Nach den Preiszuwächsen der vergangenen Tage geben die Edelmetalle heute Morgen im Zuge eines etwas festeren US-Dollar leicht nach. Das Interesse an Rohstoffen allgemein und an Gold im Speziellen dürfte jedoch mangels attraktiver Anlagealternativen weiter hoch bleiben, nachdem gestern der Vorsitzende der US-Notenbank Fed, Ben Bernanke, abermals bestätigt hat, die Zinsen noch für einen längeren Zeitraum auf niedrigem Niveau zu halten.

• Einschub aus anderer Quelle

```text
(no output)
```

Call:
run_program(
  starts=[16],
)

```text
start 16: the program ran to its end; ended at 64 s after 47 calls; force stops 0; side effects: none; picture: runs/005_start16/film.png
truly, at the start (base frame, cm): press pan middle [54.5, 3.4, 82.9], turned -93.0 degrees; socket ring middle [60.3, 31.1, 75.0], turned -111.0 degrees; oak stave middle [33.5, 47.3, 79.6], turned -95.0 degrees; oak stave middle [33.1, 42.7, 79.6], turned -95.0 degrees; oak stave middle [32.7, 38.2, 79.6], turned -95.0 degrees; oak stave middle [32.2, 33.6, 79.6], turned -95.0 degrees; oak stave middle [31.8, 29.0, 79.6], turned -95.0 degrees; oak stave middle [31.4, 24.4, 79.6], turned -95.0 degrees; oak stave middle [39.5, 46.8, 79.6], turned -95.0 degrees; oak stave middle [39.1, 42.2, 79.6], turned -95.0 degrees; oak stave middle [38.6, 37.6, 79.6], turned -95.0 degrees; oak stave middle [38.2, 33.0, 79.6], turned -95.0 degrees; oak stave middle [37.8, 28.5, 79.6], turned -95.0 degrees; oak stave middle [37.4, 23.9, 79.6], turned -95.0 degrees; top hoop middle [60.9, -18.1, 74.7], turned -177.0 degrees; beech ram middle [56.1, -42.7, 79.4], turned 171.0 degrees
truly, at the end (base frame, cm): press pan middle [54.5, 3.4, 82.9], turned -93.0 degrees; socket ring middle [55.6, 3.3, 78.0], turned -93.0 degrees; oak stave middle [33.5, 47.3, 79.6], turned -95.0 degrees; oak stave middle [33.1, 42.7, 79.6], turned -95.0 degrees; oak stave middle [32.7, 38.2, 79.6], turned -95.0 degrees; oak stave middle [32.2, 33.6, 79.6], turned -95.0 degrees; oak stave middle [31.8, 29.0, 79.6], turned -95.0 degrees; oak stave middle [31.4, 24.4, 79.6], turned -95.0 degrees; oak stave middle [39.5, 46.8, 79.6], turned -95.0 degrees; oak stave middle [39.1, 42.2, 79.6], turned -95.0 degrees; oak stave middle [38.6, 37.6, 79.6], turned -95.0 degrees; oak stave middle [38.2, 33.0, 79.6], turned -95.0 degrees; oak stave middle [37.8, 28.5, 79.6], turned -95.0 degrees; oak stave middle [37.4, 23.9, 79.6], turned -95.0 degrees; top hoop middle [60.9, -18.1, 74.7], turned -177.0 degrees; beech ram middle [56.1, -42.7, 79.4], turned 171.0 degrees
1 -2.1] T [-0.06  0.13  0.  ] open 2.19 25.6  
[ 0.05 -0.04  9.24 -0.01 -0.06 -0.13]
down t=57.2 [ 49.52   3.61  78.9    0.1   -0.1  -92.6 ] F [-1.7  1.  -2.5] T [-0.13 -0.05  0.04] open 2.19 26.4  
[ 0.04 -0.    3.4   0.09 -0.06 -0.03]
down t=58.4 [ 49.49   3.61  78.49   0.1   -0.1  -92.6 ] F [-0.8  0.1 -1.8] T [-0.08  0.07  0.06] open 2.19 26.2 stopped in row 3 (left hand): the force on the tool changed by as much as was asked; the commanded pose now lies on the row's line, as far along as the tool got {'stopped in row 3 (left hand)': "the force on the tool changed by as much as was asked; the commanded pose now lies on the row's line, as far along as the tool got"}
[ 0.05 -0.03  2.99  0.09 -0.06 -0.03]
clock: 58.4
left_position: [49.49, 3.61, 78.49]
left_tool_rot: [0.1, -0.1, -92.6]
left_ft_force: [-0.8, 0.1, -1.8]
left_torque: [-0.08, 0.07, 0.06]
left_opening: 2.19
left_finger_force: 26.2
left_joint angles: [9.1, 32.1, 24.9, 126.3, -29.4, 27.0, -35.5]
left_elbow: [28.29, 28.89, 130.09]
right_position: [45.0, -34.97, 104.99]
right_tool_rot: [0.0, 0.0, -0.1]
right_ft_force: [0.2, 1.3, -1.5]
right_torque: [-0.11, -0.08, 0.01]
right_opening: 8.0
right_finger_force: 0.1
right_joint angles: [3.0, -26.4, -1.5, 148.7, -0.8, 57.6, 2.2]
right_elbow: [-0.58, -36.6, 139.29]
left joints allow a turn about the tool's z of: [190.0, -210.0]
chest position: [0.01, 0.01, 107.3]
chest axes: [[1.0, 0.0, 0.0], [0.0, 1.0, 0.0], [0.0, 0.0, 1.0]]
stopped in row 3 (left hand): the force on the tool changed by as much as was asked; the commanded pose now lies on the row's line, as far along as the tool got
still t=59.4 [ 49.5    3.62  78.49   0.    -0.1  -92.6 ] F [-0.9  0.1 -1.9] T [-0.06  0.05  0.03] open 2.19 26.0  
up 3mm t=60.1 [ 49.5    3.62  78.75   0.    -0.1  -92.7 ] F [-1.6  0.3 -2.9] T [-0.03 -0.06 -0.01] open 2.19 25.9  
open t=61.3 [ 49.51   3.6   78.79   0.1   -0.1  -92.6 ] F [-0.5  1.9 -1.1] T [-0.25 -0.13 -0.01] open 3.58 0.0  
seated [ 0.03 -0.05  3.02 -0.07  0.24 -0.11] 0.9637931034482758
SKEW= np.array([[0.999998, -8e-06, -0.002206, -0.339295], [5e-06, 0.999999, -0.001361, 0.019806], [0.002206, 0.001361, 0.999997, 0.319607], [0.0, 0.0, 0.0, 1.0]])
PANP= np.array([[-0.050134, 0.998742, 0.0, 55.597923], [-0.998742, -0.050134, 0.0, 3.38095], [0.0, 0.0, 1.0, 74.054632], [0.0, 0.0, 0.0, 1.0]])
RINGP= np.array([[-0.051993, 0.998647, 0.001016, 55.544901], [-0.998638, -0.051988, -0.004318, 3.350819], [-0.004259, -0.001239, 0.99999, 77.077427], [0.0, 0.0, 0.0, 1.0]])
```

Das Research-Unternehmen GFMS geht in seinem gestern veröffentlichten Goldmarktbericht von einer anhaltend hohen Investmentnachfrage aus, nachdem sich diese bereits im letzten Jahr auf fast 60 Mrd. USD mehr als verdoppelt und die Schmucknachfrage als größte Nachfragekomponente abgelöst hat. Allerdings erachtet GFMS das Preispotenzial von Gold als begrenzt. Zum einen wird dies auf die gestiegene Minenproduktion zurückgeführt, die im letzten Jahr den zweithöchsten Wert überhaupt erreichte und auch dieses Jahr steigen sollte. Zum anderen dürfte das so genannte De-Hedging der Produzenten in diesem Jahr vernachlässigbar sein, nachdem im letzten Jahr viele Unternehmen ihre Hedge-Bücher deutlich reduziert bzw. sogar ganz geschlossen haben.


Industriemetalle

Die heutige Reaktion der Metallpreise ist angesichts robuster Konjunkturdaten aus China als enttäuschend zu bezeichnen. Am Markt werden anscheinend die Befürchtungen einer Überhitzungsgefahr im Reich der Mitte größer. Das BIP-Wachstum war im ersten Vierteljahr mit 11,9% das stärkste seit dem zweiten Quartal 2007 und lag damit über den Erwartungen. Die chinesische Regierung wird weitere Schritte zur Abkühlung der Wirtschaft einleiten müssen, um das Ziel von 8% Wachstum für das Gesamtjahr 2010 nicht zu überschreiten. Dies sollte sich negativ auf die Rohstoffnachfrage und damit -preise auswirken.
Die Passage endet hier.